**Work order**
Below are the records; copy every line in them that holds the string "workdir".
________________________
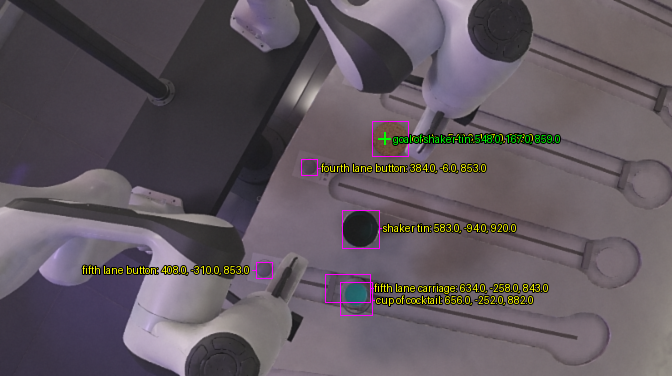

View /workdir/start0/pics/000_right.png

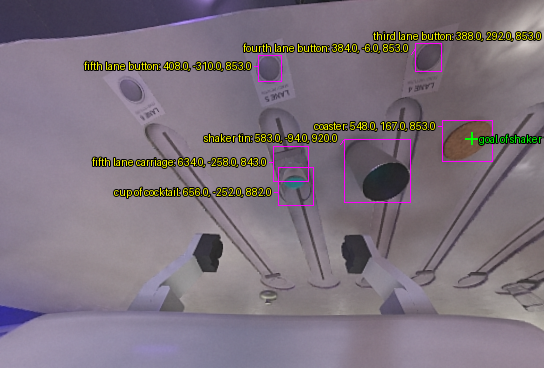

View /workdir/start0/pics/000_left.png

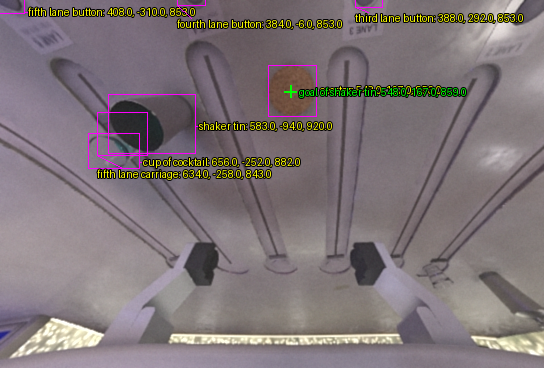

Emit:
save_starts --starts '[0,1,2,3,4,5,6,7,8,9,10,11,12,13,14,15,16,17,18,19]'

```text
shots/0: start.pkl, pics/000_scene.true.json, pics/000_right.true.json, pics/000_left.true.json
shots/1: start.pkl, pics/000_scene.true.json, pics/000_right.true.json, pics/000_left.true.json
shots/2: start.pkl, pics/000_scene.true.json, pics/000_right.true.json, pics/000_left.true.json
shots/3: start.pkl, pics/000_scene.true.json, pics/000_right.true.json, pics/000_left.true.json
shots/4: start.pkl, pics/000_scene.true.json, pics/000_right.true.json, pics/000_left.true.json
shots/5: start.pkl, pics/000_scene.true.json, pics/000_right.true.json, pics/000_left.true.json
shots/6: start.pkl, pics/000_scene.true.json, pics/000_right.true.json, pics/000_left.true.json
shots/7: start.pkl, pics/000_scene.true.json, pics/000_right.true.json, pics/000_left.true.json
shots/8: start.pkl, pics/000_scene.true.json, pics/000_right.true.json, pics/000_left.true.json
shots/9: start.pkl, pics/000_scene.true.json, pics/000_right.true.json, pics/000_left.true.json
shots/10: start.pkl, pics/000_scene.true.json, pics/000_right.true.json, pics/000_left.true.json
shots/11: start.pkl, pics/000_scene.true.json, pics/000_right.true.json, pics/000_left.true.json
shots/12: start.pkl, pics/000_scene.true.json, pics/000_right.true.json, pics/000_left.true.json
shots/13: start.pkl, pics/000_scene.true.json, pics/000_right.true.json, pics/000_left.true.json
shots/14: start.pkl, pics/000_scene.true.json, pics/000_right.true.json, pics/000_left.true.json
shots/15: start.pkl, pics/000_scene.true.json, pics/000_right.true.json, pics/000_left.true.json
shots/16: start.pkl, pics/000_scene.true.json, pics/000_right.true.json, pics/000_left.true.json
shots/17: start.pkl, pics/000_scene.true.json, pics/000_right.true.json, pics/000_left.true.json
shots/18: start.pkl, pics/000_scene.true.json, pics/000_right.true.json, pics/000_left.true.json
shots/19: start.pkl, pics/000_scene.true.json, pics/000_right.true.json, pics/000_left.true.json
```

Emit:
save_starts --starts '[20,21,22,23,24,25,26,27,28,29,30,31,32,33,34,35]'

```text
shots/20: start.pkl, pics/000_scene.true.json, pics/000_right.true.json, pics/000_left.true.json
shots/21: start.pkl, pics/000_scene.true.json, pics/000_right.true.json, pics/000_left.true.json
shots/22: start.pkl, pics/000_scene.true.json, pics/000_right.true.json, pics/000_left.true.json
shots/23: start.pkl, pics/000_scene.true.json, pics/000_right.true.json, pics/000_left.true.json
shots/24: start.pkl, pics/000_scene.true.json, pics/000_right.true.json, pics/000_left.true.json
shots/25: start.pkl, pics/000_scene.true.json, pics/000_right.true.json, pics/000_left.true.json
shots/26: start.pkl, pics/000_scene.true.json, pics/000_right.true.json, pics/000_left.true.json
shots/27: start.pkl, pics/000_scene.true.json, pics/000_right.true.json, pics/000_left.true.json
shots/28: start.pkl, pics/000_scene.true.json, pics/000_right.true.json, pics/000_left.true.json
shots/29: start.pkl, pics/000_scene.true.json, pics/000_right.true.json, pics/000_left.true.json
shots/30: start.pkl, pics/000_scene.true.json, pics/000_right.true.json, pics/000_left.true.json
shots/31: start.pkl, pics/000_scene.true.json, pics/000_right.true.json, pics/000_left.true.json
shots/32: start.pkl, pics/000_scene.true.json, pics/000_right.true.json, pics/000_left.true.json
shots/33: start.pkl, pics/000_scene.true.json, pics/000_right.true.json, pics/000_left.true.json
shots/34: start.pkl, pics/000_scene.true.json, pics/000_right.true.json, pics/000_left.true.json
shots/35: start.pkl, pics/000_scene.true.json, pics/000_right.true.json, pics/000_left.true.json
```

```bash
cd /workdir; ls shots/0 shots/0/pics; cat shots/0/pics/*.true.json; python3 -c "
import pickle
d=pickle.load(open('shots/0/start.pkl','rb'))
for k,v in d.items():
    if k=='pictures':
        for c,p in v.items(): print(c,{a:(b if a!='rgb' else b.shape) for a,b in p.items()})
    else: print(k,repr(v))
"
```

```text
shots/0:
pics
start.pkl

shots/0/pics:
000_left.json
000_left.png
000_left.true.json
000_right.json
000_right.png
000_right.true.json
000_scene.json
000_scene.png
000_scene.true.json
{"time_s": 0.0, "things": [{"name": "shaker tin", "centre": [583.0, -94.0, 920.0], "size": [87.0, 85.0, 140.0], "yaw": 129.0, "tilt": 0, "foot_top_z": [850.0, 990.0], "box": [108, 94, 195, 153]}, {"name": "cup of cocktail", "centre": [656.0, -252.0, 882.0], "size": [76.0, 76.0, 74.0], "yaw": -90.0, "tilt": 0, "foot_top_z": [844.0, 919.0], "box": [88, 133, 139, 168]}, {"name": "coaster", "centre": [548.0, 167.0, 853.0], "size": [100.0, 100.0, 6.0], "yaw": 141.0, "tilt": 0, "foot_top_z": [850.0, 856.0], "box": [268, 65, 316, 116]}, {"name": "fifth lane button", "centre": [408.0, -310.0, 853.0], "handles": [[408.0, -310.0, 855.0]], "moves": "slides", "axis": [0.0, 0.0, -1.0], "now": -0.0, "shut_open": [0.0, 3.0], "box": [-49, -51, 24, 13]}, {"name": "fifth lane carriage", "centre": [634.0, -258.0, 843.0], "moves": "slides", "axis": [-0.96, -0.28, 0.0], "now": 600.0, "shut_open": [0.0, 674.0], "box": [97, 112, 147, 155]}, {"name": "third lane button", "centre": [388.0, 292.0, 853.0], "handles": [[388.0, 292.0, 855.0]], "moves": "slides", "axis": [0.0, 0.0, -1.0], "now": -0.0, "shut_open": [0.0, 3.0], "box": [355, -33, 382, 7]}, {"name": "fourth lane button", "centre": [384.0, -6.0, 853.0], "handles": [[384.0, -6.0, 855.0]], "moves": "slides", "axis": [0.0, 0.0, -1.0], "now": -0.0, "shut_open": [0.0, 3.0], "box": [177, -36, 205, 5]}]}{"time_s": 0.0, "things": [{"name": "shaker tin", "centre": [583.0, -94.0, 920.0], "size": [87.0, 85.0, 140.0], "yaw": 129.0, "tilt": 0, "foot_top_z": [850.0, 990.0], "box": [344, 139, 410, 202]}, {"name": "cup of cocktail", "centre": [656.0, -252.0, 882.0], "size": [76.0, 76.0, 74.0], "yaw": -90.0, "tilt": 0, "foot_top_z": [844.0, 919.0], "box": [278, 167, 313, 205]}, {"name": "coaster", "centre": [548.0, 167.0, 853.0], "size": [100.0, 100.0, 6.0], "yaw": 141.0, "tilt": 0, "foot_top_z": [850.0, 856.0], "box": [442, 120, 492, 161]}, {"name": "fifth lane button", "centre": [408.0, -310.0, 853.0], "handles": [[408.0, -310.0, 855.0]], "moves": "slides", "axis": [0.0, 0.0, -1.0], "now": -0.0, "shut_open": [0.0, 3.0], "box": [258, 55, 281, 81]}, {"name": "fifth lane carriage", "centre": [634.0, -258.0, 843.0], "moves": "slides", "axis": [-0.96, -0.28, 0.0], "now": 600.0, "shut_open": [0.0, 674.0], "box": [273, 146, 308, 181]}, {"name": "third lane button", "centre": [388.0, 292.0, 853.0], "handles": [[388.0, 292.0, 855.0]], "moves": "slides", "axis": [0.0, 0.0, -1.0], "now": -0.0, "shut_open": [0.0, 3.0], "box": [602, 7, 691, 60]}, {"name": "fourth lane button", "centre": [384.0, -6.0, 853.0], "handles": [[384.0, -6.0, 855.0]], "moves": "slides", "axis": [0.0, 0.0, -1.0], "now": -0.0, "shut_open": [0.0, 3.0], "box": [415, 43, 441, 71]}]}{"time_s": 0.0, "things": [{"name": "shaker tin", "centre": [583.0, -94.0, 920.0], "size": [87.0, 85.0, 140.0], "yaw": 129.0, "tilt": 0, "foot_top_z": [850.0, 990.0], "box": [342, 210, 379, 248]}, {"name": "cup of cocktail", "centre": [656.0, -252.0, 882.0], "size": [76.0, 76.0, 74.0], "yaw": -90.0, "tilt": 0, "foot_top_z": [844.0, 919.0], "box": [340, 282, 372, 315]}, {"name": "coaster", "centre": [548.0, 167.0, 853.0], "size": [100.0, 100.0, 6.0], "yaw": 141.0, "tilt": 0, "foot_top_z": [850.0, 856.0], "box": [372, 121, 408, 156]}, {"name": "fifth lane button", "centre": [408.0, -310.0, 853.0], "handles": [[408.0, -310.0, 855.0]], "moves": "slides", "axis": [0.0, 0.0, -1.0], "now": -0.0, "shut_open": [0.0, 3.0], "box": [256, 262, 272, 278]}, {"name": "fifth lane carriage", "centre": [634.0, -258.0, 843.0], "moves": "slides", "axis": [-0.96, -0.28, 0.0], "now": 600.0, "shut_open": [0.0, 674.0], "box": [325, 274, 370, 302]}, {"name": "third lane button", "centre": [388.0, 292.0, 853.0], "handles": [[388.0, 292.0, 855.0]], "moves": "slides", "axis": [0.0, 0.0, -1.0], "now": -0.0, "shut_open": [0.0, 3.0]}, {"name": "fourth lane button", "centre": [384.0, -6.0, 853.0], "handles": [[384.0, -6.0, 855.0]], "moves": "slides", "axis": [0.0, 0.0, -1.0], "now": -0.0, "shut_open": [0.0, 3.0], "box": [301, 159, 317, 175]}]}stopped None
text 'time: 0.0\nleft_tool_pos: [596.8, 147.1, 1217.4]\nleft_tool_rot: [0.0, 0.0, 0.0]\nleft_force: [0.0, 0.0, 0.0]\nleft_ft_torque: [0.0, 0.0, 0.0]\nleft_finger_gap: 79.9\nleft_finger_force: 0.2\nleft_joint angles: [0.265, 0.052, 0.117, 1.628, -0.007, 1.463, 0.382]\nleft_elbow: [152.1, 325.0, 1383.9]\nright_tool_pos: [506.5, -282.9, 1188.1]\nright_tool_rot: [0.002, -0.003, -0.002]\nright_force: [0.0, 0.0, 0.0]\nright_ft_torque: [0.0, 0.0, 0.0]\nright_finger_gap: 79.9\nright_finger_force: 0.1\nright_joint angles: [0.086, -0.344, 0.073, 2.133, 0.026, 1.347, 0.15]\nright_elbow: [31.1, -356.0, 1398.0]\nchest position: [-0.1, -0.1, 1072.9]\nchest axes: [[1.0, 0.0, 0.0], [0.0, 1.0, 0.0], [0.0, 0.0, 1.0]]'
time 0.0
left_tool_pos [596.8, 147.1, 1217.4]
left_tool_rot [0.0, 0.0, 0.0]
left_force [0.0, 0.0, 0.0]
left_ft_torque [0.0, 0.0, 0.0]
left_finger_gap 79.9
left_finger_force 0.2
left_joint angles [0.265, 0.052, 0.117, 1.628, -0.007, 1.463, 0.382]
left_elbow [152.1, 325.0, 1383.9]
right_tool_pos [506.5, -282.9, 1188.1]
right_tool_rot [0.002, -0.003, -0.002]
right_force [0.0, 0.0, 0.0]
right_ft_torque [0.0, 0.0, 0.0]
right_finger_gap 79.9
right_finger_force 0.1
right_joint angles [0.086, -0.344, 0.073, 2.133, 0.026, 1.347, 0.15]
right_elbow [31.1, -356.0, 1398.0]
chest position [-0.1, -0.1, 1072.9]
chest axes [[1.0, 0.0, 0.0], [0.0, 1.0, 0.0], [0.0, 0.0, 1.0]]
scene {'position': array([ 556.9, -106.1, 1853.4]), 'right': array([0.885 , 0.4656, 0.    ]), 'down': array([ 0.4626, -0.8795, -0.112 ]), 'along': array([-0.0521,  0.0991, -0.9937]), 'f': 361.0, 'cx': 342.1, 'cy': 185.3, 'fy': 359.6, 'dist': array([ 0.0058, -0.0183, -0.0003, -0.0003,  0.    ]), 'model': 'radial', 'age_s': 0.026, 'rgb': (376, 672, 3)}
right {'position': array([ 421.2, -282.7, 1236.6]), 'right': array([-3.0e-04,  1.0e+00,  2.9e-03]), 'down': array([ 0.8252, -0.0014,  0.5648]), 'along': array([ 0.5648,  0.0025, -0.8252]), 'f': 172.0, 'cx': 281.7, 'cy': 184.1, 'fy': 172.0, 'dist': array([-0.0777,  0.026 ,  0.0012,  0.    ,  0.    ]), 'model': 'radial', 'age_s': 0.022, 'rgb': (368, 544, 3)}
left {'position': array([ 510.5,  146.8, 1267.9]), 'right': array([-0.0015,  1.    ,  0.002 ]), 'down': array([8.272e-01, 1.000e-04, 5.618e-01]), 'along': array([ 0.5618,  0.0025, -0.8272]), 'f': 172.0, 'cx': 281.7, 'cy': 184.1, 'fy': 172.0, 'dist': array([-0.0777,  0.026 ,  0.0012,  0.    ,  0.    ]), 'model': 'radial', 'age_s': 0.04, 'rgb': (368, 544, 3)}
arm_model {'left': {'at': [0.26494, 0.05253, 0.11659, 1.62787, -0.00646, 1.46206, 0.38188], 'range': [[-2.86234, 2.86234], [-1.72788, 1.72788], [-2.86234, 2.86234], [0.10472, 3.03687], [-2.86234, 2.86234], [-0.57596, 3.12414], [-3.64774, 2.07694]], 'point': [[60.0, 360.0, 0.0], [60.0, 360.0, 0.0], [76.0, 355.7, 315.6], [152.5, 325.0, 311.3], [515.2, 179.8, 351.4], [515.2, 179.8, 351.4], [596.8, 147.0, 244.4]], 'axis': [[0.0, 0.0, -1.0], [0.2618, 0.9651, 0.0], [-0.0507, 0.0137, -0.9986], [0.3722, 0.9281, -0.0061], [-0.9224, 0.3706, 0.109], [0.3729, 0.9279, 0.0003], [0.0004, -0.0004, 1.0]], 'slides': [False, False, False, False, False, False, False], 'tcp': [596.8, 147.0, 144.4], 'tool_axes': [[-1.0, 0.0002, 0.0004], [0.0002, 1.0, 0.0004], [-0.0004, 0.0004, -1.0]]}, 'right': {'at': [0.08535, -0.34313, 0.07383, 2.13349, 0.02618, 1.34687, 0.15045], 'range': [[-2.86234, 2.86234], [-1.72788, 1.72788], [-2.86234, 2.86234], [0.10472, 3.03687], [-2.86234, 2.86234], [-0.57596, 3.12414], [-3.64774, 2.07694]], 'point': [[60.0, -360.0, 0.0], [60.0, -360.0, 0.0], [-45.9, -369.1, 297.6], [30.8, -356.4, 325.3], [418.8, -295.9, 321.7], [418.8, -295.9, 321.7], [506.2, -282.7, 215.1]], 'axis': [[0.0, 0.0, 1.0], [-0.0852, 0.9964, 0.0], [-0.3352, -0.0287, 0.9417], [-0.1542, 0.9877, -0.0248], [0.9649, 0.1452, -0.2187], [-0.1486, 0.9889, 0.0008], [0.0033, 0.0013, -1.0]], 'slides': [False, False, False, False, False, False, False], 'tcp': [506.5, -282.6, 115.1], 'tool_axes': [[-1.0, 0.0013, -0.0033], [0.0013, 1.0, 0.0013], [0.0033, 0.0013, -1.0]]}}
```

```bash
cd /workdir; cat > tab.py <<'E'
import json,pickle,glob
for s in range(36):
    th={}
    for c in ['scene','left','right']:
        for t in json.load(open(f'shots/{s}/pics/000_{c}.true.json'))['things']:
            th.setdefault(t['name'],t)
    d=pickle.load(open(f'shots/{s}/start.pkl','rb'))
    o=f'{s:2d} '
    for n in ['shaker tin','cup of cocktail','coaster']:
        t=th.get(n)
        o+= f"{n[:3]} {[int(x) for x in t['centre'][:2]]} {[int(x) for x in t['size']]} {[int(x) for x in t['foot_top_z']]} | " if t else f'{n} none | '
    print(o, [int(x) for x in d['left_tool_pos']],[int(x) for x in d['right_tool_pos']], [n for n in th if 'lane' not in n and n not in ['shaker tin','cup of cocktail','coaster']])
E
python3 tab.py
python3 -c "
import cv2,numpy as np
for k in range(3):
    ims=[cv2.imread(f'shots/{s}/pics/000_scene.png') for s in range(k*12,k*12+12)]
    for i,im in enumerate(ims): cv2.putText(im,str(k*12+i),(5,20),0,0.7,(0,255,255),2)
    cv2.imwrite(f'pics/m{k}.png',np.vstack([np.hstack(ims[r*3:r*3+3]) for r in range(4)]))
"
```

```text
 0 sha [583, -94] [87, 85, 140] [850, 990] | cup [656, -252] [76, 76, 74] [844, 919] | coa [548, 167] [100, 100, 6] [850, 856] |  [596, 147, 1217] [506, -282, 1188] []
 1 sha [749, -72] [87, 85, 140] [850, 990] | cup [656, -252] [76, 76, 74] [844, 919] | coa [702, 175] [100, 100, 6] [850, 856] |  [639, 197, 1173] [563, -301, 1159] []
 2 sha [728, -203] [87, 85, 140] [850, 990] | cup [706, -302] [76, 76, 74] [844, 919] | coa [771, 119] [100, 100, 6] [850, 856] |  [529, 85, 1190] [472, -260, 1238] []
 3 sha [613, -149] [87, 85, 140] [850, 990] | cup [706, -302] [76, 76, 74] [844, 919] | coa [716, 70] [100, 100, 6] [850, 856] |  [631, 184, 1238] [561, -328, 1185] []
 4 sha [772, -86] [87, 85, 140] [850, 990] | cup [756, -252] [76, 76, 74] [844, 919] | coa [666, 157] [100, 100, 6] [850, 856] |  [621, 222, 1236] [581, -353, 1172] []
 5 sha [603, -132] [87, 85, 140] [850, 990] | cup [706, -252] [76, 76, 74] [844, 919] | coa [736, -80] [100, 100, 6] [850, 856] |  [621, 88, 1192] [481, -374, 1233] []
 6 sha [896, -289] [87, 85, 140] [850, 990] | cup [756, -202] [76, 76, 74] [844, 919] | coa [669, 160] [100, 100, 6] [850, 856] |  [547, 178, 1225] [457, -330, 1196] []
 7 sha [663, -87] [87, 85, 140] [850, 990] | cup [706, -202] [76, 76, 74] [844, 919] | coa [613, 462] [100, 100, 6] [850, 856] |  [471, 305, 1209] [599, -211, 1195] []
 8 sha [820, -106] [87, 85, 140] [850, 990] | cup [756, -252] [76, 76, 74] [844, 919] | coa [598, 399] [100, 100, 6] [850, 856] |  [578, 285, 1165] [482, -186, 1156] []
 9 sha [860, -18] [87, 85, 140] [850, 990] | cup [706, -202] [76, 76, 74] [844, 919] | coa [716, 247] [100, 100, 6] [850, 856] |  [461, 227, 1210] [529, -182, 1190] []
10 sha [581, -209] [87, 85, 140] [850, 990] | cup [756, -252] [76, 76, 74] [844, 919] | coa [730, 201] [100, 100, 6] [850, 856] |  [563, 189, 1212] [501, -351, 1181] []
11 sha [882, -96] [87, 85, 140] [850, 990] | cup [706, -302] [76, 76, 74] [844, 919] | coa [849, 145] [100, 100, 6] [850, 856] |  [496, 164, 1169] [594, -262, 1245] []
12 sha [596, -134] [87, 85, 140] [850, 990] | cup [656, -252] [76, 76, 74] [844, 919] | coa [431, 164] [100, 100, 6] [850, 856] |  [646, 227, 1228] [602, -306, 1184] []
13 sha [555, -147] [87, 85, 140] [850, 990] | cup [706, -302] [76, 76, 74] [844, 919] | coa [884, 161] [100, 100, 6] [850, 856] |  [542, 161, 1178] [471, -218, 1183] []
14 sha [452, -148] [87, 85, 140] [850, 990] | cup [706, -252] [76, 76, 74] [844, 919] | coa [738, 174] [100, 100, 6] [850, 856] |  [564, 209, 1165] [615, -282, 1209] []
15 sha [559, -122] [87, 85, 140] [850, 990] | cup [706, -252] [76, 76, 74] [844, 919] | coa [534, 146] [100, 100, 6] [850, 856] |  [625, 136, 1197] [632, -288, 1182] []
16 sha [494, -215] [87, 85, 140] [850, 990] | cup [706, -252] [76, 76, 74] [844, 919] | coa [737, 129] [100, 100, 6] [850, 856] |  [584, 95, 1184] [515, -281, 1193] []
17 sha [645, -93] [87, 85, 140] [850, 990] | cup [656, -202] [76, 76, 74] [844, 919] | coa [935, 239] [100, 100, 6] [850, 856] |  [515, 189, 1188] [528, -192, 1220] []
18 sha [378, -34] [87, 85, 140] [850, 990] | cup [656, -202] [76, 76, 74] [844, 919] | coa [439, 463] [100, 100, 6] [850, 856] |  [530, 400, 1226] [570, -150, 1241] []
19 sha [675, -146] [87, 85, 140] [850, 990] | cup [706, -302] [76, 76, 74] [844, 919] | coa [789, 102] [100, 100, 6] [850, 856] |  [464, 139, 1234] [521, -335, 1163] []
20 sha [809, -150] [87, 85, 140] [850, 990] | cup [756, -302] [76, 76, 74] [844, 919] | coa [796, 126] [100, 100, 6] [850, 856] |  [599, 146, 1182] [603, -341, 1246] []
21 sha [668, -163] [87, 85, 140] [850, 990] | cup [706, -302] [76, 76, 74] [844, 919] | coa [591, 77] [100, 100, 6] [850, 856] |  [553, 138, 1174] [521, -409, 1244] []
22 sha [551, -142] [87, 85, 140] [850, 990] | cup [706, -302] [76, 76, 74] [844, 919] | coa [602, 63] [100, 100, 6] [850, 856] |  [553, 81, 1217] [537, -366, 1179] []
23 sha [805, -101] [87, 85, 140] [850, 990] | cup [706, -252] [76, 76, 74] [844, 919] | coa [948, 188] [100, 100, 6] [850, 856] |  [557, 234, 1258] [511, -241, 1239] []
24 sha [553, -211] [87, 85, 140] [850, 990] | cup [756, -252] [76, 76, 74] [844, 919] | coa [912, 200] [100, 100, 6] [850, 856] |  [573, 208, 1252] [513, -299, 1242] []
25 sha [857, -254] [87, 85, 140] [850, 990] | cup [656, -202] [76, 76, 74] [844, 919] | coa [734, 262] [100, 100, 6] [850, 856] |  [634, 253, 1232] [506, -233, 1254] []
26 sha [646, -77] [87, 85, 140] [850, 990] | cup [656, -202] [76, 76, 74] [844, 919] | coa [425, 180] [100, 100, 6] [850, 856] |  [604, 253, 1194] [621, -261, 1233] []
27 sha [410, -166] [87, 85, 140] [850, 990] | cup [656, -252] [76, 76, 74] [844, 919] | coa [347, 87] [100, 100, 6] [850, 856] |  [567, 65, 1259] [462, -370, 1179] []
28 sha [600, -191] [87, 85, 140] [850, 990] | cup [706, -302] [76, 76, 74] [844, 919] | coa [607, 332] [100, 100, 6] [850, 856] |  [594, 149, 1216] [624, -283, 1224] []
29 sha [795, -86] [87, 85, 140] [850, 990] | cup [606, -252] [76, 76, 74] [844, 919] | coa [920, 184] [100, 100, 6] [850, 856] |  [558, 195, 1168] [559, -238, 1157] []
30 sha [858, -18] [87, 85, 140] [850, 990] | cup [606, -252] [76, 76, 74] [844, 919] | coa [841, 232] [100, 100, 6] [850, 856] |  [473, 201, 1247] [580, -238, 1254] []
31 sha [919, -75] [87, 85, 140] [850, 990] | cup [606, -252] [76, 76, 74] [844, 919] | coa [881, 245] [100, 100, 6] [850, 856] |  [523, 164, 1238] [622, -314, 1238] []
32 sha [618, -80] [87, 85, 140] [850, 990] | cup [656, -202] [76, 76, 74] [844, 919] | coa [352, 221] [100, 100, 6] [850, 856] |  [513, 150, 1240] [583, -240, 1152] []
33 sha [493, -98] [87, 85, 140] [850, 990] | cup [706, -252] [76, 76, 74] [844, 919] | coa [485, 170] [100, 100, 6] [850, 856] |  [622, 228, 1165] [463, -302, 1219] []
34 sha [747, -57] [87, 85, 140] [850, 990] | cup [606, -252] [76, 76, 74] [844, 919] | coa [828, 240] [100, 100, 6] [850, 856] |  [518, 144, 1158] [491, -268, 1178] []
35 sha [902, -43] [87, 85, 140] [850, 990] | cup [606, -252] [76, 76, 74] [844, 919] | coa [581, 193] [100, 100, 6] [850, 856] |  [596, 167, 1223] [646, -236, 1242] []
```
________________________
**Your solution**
View /workdir/start0/pics/000_right.png
View /workdir/start0/pics/000_left.png
cd /workdir; ls shots/0 shots/0/pics; cat shots/0/pics/*.true.json; python3 -c "
cd /workdir; cat > tab.py <<'E'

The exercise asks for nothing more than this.